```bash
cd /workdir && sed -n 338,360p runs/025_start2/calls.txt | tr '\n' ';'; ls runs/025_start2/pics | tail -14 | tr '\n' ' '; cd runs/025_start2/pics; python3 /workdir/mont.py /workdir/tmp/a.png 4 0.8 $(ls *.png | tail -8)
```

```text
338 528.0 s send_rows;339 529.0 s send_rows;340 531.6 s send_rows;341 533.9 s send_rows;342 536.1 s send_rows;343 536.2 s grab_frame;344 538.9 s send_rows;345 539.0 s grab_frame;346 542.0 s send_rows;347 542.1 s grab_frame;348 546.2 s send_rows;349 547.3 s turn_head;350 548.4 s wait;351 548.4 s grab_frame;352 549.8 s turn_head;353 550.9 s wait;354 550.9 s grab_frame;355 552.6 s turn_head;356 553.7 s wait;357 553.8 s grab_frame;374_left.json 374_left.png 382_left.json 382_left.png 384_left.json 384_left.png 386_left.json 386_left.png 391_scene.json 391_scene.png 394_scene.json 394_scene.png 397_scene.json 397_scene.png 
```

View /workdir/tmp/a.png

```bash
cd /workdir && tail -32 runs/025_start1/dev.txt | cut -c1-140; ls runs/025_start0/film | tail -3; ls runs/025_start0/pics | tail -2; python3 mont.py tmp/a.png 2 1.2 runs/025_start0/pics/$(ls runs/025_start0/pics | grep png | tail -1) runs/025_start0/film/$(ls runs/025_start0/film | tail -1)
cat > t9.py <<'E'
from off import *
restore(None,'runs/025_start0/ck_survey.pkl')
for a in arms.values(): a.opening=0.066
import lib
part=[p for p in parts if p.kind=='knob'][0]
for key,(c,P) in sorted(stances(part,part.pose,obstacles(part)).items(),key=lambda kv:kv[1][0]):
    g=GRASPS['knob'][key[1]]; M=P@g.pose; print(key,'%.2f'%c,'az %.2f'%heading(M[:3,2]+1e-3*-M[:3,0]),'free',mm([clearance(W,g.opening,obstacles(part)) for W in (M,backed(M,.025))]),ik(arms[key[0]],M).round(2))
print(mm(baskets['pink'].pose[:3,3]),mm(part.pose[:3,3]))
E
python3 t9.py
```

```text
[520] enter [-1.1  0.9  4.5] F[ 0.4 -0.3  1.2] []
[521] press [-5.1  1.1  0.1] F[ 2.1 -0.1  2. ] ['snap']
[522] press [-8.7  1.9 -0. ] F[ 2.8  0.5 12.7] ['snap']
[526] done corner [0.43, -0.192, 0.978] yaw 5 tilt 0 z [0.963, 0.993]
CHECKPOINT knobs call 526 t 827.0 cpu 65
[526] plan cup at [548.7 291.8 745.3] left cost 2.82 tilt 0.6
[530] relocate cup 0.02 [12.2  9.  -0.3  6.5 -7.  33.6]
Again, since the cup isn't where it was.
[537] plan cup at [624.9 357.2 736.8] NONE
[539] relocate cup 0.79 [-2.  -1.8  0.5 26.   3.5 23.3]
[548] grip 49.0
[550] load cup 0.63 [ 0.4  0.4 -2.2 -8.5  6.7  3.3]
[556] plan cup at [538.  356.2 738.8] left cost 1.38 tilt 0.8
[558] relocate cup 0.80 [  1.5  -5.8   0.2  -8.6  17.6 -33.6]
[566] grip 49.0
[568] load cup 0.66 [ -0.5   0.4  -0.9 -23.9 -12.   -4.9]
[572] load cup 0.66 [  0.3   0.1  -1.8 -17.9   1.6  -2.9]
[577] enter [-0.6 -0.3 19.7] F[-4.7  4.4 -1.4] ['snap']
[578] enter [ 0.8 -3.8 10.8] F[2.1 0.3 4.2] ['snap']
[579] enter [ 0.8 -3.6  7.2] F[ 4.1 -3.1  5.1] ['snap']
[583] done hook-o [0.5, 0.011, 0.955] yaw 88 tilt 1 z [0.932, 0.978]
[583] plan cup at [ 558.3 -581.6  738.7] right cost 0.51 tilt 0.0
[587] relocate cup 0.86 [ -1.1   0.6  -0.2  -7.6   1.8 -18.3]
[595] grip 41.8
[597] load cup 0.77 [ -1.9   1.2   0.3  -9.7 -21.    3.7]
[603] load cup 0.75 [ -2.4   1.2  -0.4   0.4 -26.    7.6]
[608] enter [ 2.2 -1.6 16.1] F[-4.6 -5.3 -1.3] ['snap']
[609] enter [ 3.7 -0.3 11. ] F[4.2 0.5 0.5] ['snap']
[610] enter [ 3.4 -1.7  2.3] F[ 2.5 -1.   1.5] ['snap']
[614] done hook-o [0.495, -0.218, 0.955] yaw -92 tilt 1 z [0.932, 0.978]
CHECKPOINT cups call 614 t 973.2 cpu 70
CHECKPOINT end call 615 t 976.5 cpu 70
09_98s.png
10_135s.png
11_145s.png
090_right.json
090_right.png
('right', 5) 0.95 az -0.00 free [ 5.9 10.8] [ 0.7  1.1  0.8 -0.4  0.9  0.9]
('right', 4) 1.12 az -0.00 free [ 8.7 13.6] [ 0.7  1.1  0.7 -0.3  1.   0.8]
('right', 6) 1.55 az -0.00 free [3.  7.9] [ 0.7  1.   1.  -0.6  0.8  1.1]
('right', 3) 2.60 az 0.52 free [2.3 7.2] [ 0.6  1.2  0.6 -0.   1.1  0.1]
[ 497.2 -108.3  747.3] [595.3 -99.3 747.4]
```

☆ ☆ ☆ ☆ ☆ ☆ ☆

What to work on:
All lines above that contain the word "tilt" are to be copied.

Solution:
[526] done corner [0.43, -0.192, 0.978] yaw 5 tilt 0 z [0.963, 0.993]
[526] plan cup at [548.7 291.8 745.3] left cost 2.82 tilt 0.6
[556] plan cup at [538.  356.2 738.8] left cost 1.38 tilt 0.8
[583] done hook-o [0.5, 0.011, 0.955] yaw 88 tilt 1 z [0.932, 0.978]
[583] plan cup at [ 558.3 -581.6  738.7] right cost 0.51 tilt 0.0
[614] done hook-o [0.495, -0.218, 0.955] yaw -92 tilt 1 z [0.932, 0.978]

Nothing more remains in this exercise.